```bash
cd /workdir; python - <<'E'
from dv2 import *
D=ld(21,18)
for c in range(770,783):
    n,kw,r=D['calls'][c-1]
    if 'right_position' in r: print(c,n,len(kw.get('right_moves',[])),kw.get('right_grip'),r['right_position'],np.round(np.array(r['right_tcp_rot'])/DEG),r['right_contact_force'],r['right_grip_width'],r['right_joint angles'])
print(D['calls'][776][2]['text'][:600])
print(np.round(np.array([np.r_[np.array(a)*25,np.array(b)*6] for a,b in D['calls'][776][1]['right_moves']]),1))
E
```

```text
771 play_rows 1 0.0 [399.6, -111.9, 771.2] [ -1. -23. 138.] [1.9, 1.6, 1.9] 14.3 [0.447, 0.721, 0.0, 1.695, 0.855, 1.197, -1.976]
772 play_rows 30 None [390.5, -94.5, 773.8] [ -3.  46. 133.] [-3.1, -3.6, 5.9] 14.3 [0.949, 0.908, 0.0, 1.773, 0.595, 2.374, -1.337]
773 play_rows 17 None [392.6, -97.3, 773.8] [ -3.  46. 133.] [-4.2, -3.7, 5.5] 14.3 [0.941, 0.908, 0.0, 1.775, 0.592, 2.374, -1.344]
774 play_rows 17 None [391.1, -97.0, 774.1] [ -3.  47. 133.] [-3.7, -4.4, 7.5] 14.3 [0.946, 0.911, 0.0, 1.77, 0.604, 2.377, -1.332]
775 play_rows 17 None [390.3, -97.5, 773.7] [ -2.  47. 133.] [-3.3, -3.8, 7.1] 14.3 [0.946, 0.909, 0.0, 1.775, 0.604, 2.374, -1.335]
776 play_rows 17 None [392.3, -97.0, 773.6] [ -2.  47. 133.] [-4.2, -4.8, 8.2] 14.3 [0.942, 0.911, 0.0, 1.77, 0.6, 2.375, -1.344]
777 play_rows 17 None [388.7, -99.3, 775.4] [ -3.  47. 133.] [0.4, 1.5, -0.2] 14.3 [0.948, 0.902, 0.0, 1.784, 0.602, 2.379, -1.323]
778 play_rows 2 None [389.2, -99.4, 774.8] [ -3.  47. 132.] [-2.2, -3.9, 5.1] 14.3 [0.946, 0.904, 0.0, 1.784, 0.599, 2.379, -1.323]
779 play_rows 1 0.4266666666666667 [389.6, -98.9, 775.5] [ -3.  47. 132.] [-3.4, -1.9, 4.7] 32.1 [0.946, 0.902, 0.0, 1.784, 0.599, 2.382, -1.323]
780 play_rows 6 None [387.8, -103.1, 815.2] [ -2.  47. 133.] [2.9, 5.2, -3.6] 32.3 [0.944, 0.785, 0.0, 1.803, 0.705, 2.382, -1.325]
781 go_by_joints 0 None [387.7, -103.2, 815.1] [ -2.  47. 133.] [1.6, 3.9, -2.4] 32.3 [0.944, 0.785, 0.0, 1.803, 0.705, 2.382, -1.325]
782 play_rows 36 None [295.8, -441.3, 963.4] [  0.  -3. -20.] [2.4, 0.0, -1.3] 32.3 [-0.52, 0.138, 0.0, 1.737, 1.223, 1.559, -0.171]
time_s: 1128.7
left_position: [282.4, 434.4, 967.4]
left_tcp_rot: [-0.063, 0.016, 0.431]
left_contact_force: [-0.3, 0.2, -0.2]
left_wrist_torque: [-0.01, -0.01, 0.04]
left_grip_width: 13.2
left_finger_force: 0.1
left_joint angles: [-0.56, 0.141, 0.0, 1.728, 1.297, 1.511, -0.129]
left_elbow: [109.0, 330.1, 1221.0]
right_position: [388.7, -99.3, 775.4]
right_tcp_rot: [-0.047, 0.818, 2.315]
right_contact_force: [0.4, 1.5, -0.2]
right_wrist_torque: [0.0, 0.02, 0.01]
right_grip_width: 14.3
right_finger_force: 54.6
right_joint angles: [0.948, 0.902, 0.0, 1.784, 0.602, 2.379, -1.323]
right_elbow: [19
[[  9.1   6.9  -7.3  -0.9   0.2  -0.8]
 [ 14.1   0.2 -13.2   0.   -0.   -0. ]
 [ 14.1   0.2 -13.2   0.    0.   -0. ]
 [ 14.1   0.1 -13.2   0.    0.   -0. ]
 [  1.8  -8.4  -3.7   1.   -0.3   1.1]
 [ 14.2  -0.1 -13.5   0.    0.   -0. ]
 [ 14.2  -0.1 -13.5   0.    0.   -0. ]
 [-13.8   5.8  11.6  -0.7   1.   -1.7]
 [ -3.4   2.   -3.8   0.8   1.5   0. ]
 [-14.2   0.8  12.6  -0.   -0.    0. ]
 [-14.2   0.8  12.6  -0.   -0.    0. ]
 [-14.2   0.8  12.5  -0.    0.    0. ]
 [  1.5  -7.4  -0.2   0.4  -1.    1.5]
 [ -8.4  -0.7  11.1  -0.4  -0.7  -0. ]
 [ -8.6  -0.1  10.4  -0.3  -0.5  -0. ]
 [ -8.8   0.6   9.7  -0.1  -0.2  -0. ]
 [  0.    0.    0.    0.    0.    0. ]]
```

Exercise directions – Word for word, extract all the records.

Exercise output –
```bash
cd /workdir; python - <<'E'
from dv2 import *
D=ld(21,18)
for c in range(770,783):
    n,kw,r=D['calls'][c-1]
    if 'right_position' in r: print(c,n,len(kw.get('right_moves',[])),kw.get('right_grip'),r['right_position'],np.round(np.array(r['right_tcp_rot'])/DEG),r['right_contact_force'],r['right_grip_width'],r['right_joint angles'])
print(D['calls'][776][2]['text'][:600])
print(np.round(np.array([np.r_[np.array(a)*25,np.array(b)*6] for a,b in D['calls'][776][1]['right_moves']]),1))
E
```

```text
771 play_rows 1 0.0 [399.6, -111.9, 771.2] [ -1. -23. 138.] [1.9, 1.6, 1.9] 14.3 [0.447, 0.721, 0.0, 1.695, 0.855, 1.197, -1.976]
772 play_rows 30 None [390.5, -94.5, 773.8] [ -3.  46. 133.] [-3.1, -3.6, 5.9] 14.3 [0.949, 0.908, 0.0, 1.773, 0.595, 2.374, -1.337]
773 play_rows 17 None [392.6, -97.3, 773.8] [ -3.  46. 133.] [-4.2, -3.7, 5.5] 14.3 [0.941, 0.908, 0.0, 1.775, 0.592, 2.374, -1.344]
774 play_rows 17 None [391.1, -97.0, 774.1] [ -3.  47. 133.] [-3.7, -4.4, 7.5] 14.3 [0.946, 0.911, 0.0, 1.77, 0.604, 2.377, -1.332]
775 play_rows 17 None [390.3, -97.5, 773.7] [ -2.  47. 133.] [-3.3, -3.8, 7.1] 14.3 [0.946, 0.909, 0.0, 1.775, 0.604, 2.374, -1.335]
776 play_rows 17 None [392.3, -97.0, 773.6] [ -2.  47. 133.] [-4.2, -4.8, 8.2] 14.3 [0.942, 0.911, 0.0, 1.77, 0.6, 2.375, -1.344]
777 play_rows 17 None [388.7, -99.3, 775.4] [ -3.  47. 133.] [0.4, 1.5, -0.2] 14.3 [0.948, 0.902, 0.0, 1.784, 0.602, 2.379, -1.323]
778 play_rows 2 None [389.2, -99.4, 774.8] [ -3.  47. 132.] [-2.2, -3.9, 5.1] 14.3 [0.946, 0.904, 0.0, 1.784, 0.599, 2.379, -1.323]
779 play_rows 1 0.4266666666666667 [389.6, -98.9, 775.5] [ -3.  47. 132.] [-3.4, -1.9, 4.7] 32.1 [0.946, 0.902, 0.0, 1.784, 0.599, 2.382, -1.323]
780 play_rows 6 None [387.8, -103.1, 815.2] [ -2.  47. 133.] [2.9, 5.2, -3.6] 32.3 [0.944, 0.785, 0.0, 1.803, 0.705, 2.382, -1.325]
781 go_by_joints 0 None [387.7, -103.2, 815.1] [ -2.  47. 133.] [1.6, 3.9, -2.4] 32.3 [0.944, 0.785, 0.0, 1.803, 0.705, 2.382, -1.325]
782 play_rows 36 None [295.8, -441.3, 963.4] [  0.  -3. -20.] [2.4, 0.0, -1.3] 32.3 [-0.52, 0.138, 0.0, 1.737, 1.223, 1.559, -0.171]
time_s: 1128.7
left_position: [282.4, 434.4, 967.4]
left_tcp_rot: [-0.063, 0.016, 0.431]
left_contact_force: [-0.3, 0.2, -0.2]
left_wrist_torque: [-0.01, -0.01, 0.04]
left_grip_width: 13.2
left_finger_force: 0.1
left_joint angles: [-0.56, 0.141, 0.0, 1.728, 1.297, 1.511, -0.129]
left_elbow: [109.0, 330.1, 1221.0]
right_position: [388.7, -99.3, 775.4]
right_tcp_rot: [-0.047, 0.818, 2.315]
right_contact_force: [0.4, 1.5, -0.2]
right_wrist_torque: [0.0, 0.02, 0.01]
right_grip_width: 14.3
right_finger_force: 54.6
right_joint angles: [0.948, 0.902, 0.0, 1.784, 0.602, 2.379, -1.323]
right_elbow: [19
[[  9.1   6.9  -7.3  -0.9   0.2  -0.8]
 [ 14.1   0.2 -13.2   0.   -0.   -0. ]
 [ 14.1   0.2 -13.2   0.    0.   -0. ]
 [ 14.1   0.1 -13.2   0.    0.   -0. ]
 [  1.8  -8.4  -3.7   1.   -0.3   1.1]
 [ 14.2  -0.1 -13.5   0.    0.   -0. ]
 [ 14.2  -0.1 -13.5   0.    0.   -0. ]
 [-13.8   5.8  11.6  -0.7   1.   -1.7]
 [ -3.4   2.   -3.8   0.8   1.5   0. ]
 [-14.2   0.8  12.6  -0.   -0.    0. ]
 [-14.2   0.8  12.6  -0.   -0.    0. ]
 [-14.2   0.8  12.5  -0.    0.    0. ]
 [  1.5  -7.4  -0.2   0.4  -1.    1.5]
 [ -8.4  -0.7  11.1  -0.4  -0.7  -0. ]
 [ -8.6  -0.1  10.4  -0.3  -0.5  -0. ]
 [ -8.8   0.6   9.7  -0.1  -0.2  -0. ]
 [  0.    0.    0.    0.    0.    0. ]]
```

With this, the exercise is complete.